On my last visit to India in April this year, I found the nation in the grip of Indian Premier League (IPL) fever, or so the umpteen news channels had me believe.
With Katy Perry in a kitsch Indian costume, a South African percussion band, and the usual Bollywood ensemble performing at the opening ceremony, it appeared to be turning into a transnational celebration of cricket, as well as a tangible expression of India’s ascendancy).
Despite the coming together of previously sworn enemies on the cricket field, such as India’s Harbhajan Singh and Australia’s Andrew Symonds during the IPL series, I wondered if the two nations could really talk to one another – a shared language and a similar understanding of parliamentary democracy notwithstanding.
The first step
This question was first posed at the height of the student attack crisis in 2009-2010. At this time, Age journalist Sushi Das exclaimed that both sides were engaging in a dialogue of the deaf).
It was during then Prime Minister Kevin Rudd’s visit to India to help abate the situation that another example of the communication malaise arose. In a press release that was later withdrawn, Rudd suggested barbecues hosted by Australian families as a gesture of inclusion towards Indian students. While a clever idea from a community-building perspective, it displayed the oblivion of the PM and his advisers on obvious matters of India’s cultural reality. A large percentage of India’s population does not eat meat.
In an egalitarian world, I would have called for both nations meeting half way. But given India’s increasing political and cultural might, the sheer size of its (consuming) population, and its perception of Australia as prejudiced, Australian authorities, cultural organisations and individuals may just have to extend their hands first.
Interviewing journalists at a leading news channel in Delhi last year, I was told (under the condition of anonymity) that most middle class Indians do not regard Australia as racist in the colonial sense, but do perceive it as lacking cultural astuteness. In their eyes, a nation that fails to fully acknowledge India’s economic and cultural emergence, but continues to highlight its poverty, exoticism and third-world chaos, is insignificant and even worthy of being sledged.
Building bridges
Australia is home to a mighty and very enterprising South Asian diaspora which must be drawn upon to improve, and update our knowledge of modern India.
Australians need to be comfortable with the India that exists within their national borders before they can embark on a journey across the Pacific for strategic or other purposes.

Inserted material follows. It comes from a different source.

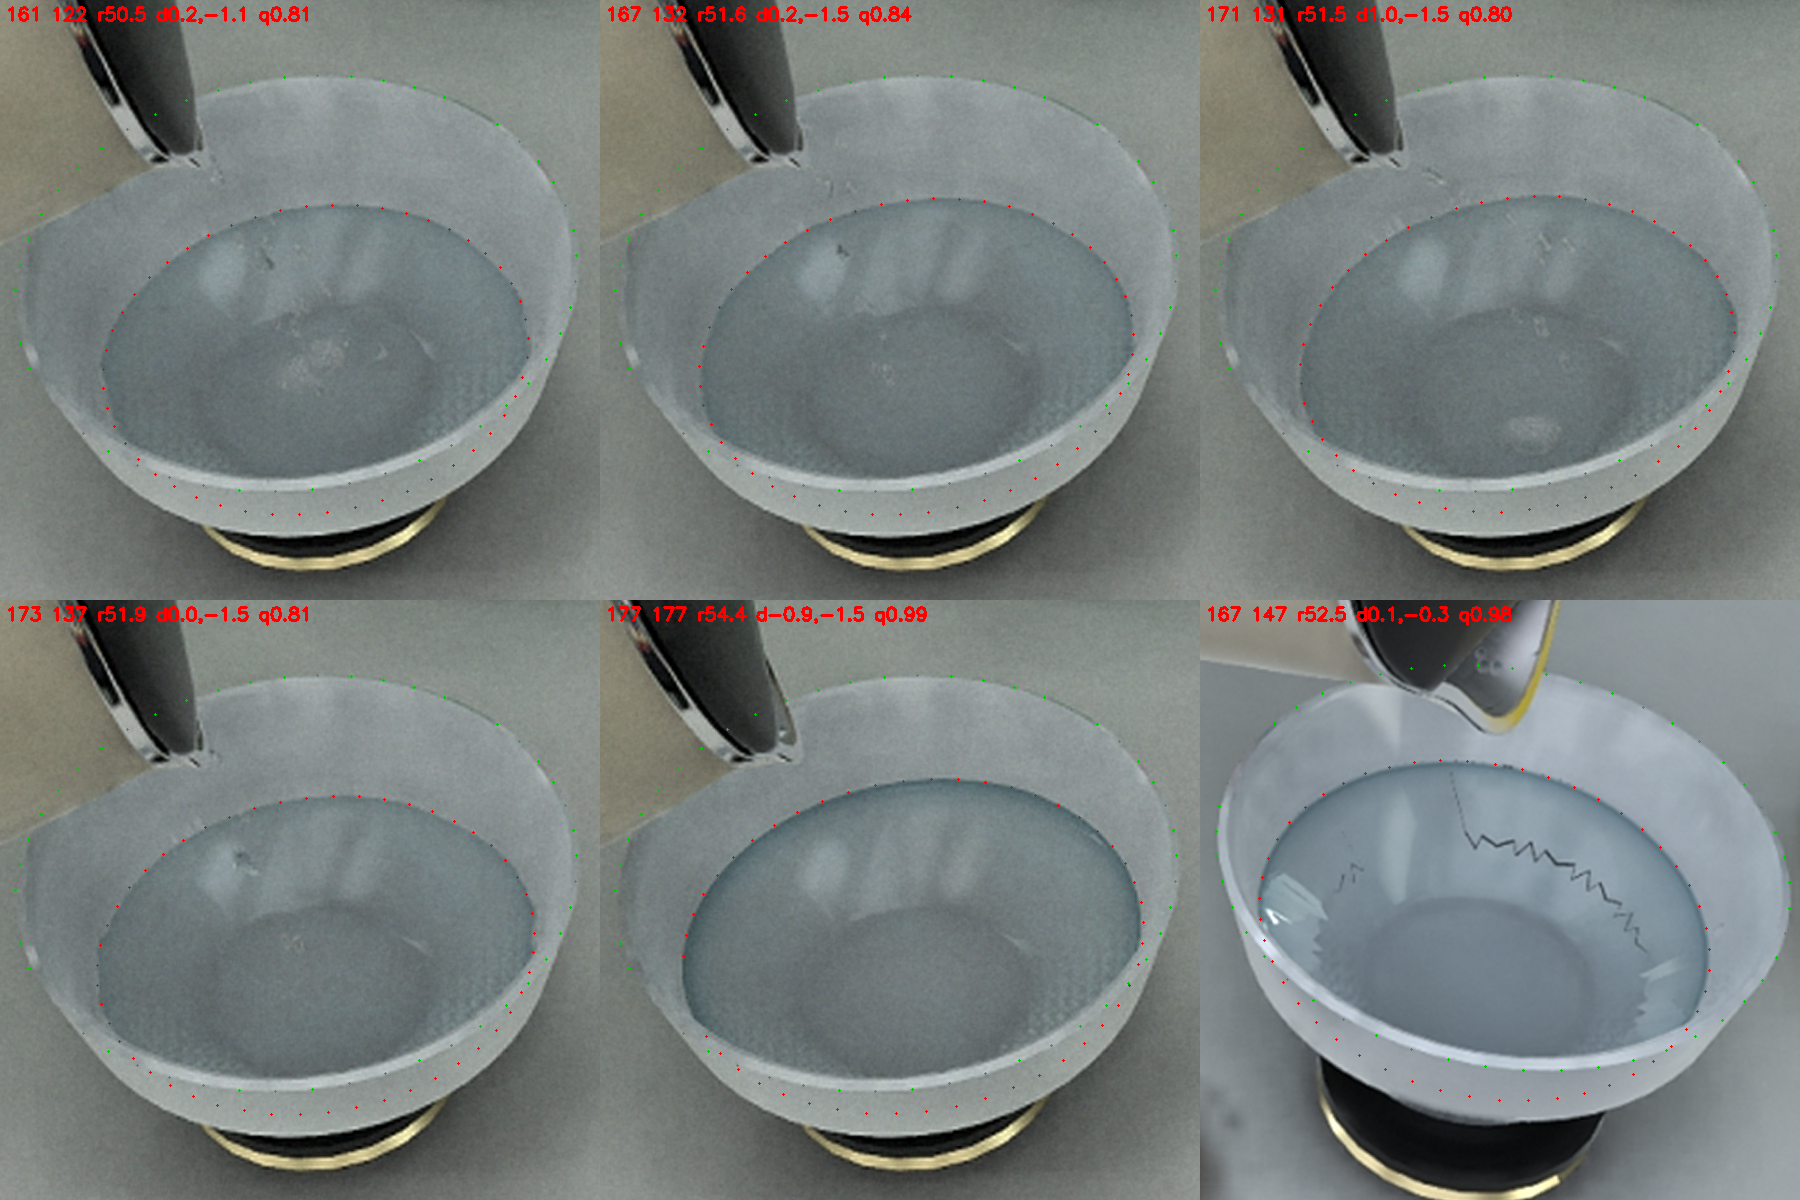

Australia’s federal and state governments, and its universities, have the most crucial role to play in ensuring that the nation’s engagement with India is genuine. I am not discounting the importance of the economic/trade motivation that underlies a large portion of our current efforts, but this needs to be accompanied by cultural openness.
Any engagement with India must be preceded by a conscious dismantling of our Eurocentrism, which must then be replaced with a willingness to engage with the subcontinent’s paradoxes on its own terms. This in turn will ensure hospitality, and reciprocity.
I had a serendipitous experience of such engagement when waiting at Singapore’s Changi airport to board a flight to Delhi. There I met an Australian businessman travelling in the opposite direction, who spoke at great length not just about the cost effectiveness of sourcing glass bottles for his beverage company from India, but also of the sheer pleasure of exploring Mumbai on an auto-rickshaw.
On reaching Delhi, I got in touch with an old friend who, after having undertaken music studies in Adelaide, had returned to India and was trying to facilitate a cultural exchange program between his two beloved countries. These ambassadors, along with the official ones, must be aided and applauded.